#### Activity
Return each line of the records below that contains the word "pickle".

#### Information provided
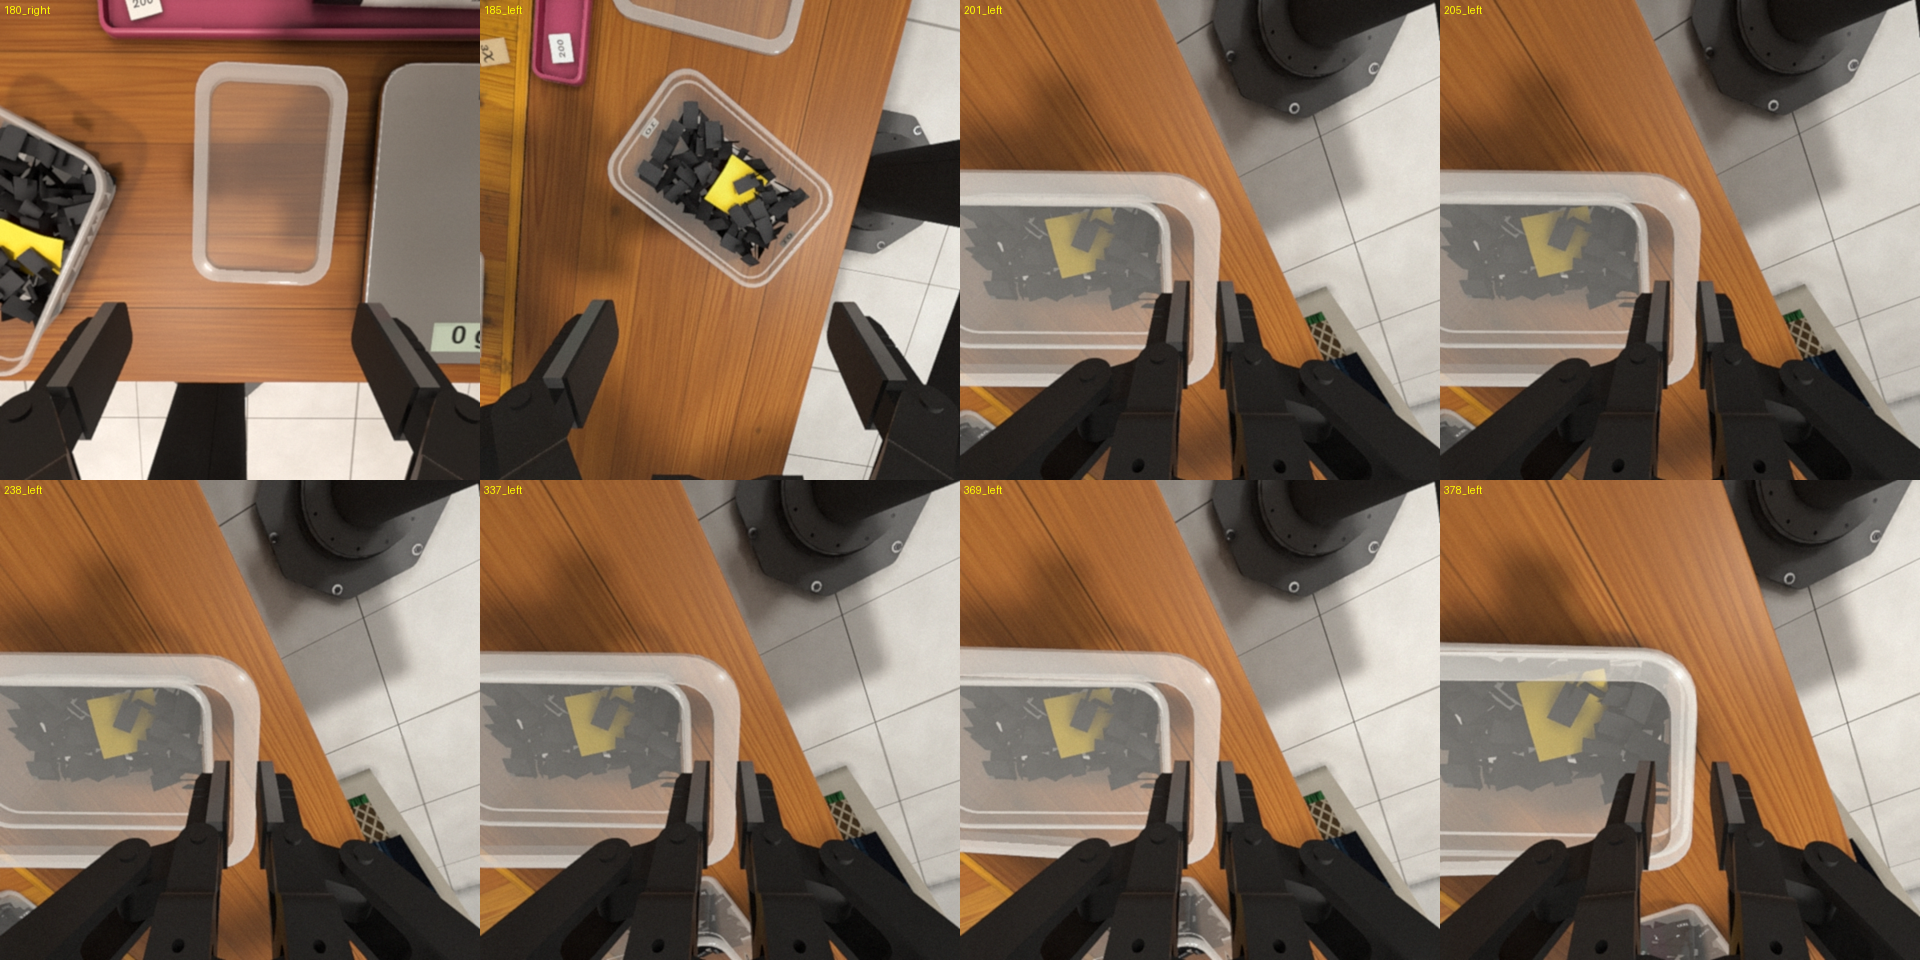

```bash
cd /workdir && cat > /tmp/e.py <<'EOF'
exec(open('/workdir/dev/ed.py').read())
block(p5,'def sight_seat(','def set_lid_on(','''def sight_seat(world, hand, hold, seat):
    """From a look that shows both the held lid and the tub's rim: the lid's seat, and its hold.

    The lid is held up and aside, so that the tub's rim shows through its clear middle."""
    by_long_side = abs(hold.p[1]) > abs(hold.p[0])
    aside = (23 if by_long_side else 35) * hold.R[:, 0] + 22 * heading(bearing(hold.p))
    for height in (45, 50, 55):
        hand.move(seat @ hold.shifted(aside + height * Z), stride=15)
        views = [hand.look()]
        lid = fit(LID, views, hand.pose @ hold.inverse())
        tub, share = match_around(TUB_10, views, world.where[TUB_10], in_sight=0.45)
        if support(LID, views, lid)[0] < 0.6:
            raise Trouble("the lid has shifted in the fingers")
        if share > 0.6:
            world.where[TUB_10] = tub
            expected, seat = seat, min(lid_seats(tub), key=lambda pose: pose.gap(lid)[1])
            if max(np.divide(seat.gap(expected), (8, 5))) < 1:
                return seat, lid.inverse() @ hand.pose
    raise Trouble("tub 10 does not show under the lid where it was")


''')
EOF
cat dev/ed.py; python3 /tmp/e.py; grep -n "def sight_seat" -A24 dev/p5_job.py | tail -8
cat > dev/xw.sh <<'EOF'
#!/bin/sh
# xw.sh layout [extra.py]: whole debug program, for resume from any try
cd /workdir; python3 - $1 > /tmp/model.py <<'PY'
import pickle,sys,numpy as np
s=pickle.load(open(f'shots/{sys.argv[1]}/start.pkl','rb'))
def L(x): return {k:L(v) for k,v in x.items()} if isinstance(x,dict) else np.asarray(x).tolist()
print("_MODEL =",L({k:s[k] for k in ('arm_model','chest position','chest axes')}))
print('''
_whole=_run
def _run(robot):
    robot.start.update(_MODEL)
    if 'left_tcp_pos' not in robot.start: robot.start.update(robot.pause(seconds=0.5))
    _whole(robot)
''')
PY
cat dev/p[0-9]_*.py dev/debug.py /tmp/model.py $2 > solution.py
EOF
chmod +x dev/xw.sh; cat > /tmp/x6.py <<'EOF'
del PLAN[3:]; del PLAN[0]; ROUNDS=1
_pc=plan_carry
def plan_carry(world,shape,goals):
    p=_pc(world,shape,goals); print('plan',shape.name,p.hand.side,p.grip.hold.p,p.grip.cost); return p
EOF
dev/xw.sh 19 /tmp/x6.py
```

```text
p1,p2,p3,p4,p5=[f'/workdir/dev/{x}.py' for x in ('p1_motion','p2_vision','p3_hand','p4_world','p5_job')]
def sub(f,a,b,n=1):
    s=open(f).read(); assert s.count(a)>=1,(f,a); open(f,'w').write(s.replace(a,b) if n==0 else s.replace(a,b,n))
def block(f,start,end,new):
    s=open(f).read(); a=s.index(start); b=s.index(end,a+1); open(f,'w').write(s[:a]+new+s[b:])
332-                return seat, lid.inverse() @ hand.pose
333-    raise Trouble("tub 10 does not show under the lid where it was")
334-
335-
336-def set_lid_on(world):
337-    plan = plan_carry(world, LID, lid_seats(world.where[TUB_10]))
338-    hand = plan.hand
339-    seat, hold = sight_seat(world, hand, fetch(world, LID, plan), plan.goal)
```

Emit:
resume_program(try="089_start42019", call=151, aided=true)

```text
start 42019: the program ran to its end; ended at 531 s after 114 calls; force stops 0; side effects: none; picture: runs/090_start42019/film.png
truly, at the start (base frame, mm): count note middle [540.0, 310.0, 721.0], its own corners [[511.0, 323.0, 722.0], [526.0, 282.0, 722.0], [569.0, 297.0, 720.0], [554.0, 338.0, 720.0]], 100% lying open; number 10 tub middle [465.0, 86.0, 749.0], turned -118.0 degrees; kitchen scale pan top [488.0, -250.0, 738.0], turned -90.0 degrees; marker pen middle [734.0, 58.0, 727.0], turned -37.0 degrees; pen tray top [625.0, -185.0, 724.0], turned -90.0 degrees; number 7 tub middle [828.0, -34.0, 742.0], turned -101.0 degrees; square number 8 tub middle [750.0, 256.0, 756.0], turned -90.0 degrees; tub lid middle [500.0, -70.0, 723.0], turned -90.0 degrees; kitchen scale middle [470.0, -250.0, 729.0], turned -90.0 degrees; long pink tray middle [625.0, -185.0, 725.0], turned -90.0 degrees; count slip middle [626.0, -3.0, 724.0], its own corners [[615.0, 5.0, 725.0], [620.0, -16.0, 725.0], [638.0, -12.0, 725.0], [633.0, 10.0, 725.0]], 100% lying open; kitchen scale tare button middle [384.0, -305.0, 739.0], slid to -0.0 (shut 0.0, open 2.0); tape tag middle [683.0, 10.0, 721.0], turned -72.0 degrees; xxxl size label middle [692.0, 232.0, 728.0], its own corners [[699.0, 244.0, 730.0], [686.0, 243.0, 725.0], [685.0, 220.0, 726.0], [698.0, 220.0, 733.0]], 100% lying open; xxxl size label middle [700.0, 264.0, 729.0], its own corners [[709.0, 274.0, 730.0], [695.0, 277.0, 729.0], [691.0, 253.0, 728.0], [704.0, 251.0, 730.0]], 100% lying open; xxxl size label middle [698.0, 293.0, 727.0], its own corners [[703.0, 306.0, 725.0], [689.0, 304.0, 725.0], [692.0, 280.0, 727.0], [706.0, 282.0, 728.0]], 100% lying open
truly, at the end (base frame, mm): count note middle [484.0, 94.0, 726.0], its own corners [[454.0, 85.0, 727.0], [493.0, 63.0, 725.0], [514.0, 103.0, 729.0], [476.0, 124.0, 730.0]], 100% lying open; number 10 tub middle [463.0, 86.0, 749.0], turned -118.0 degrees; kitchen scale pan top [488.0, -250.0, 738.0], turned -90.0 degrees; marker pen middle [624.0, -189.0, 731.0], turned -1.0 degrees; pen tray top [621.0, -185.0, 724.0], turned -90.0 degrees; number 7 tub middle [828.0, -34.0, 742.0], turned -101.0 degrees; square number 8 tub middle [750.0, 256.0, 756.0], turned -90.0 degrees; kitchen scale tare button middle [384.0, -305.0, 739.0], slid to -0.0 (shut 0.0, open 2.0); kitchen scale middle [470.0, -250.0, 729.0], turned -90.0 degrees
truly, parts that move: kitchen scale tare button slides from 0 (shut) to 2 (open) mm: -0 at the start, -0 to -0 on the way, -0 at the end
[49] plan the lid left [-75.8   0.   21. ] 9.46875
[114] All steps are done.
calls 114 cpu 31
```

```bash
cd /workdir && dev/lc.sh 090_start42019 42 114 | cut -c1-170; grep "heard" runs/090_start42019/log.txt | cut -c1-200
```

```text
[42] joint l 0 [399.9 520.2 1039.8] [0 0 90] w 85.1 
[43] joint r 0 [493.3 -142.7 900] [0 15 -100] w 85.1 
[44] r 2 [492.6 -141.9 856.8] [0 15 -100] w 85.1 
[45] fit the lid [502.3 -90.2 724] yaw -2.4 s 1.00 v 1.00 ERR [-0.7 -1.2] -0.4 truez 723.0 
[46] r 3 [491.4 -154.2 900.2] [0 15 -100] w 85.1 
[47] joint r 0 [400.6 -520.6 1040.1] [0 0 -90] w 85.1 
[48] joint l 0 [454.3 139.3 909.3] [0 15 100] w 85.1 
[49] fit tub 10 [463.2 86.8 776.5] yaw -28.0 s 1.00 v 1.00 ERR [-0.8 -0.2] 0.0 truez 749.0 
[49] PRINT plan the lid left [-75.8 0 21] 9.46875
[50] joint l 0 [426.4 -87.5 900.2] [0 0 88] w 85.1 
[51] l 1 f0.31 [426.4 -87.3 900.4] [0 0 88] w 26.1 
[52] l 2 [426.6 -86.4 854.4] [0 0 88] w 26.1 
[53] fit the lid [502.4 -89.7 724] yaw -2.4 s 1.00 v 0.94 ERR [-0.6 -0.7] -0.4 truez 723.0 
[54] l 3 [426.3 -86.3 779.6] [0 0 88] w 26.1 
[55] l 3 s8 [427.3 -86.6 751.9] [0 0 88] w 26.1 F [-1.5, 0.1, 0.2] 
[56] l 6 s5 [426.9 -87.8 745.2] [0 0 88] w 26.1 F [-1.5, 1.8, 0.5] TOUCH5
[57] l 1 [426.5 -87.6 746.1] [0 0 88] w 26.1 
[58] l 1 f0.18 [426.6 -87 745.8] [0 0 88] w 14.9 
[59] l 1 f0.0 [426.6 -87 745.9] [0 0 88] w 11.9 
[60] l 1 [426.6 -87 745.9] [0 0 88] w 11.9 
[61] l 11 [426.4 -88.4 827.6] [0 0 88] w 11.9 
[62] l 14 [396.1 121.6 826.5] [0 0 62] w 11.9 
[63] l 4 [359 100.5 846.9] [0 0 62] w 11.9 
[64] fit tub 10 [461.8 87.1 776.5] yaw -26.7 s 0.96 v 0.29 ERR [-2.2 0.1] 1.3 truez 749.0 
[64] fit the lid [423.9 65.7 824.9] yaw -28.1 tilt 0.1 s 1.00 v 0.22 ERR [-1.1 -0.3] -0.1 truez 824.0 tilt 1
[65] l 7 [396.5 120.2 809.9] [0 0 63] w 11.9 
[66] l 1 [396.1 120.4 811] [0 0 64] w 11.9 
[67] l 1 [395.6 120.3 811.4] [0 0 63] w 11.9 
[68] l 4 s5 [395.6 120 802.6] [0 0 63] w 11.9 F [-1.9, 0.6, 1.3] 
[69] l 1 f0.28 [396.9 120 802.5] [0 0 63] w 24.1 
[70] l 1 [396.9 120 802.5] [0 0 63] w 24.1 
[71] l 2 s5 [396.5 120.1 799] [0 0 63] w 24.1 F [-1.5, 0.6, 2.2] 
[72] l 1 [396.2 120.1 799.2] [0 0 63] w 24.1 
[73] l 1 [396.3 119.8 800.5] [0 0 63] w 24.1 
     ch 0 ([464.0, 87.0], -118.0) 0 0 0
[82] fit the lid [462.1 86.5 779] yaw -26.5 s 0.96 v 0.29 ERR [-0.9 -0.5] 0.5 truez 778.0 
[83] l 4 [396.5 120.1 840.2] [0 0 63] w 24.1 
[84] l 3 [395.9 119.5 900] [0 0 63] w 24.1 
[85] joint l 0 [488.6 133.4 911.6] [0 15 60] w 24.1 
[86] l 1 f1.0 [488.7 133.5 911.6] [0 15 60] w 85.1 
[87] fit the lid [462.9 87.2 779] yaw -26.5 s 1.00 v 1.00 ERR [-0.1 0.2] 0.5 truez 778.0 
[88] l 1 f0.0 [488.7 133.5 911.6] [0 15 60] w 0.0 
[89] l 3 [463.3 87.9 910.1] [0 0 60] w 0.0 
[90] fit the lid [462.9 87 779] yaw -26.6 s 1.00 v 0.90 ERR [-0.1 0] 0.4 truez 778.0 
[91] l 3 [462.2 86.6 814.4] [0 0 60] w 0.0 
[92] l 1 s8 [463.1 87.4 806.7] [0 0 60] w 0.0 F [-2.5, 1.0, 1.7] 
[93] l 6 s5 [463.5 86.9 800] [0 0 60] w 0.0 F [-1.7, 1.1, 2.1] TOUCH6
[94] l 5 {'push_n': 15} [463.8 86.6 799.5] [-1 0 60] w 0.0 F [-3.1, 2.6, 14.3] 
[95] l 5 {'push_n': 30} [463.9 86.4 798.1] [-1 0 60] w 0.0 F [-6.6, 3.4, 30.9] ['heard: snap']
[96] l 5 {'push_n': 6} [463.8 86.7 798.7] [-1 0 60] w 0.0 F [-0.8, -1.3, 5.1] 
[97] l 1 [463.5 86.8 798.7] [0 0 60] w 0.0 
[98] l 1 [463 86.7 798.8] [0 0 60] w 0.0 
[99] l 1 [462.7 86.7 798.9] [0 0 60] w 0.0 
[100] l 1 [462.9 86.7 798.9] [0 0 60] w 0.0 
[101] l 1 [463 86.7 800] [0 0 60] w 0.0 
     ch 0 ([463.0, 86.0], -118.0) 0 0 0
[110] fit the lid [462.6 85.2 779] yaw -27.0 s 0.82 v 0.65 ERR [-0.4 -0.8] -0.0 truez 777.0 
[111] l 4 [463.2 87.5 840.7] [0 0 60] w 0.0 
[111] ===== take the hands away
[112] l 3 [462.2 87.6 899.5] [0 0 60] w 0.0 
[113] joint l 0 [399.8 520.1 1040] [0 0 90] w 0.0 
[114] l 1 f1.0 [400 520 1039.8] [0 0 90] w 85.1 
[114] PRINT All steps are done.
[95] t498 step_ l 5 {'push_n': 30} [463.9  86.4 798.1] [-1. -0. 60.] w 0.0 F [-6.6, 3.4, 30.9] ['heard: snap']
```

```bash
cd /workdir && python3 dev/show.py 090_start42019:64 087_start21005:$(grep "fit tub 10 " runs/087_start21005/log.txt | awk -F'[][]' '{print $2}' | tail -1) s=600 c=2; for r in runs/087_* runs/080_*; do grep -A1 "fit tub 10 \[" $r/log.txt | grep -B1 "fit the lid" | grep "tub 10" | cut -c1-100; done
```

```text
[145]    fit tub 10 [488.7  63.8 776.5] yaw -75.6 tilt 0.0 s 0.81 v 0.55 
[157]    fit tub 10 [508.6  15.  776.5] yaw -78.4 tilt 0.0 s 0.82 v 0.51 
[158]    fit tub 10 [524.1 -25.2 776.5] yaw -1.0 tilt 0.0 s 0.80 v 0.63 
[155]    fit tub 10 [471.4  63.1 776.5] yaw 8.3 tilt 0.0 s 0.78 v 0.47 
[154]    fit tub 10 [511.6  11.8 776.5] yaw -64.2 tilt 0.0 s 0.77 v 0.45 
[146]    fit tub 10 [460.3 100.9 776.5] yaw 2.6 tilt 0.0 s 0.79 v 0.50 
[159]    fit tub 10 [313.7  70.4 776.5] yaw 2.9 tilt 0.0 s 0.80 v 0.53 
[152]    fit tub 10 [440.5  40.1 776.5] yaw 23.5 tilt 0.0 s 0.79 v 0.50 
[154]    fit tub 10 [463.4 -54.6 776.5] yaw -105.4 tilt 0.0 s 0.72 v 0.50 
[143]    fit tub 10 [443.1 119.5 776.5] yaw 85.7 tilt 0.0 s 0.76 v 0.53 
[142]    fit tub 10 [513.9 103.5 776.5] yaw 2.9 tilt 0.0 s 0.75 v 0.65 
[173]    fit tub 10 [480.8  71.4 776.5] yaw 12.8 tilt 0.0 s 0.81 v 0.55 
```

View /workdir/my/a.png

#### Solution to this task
import pickle,sys,numpy as np
s=pickle.load(open(f'shots/{sys.argv[1]}/start.pkl','rb'))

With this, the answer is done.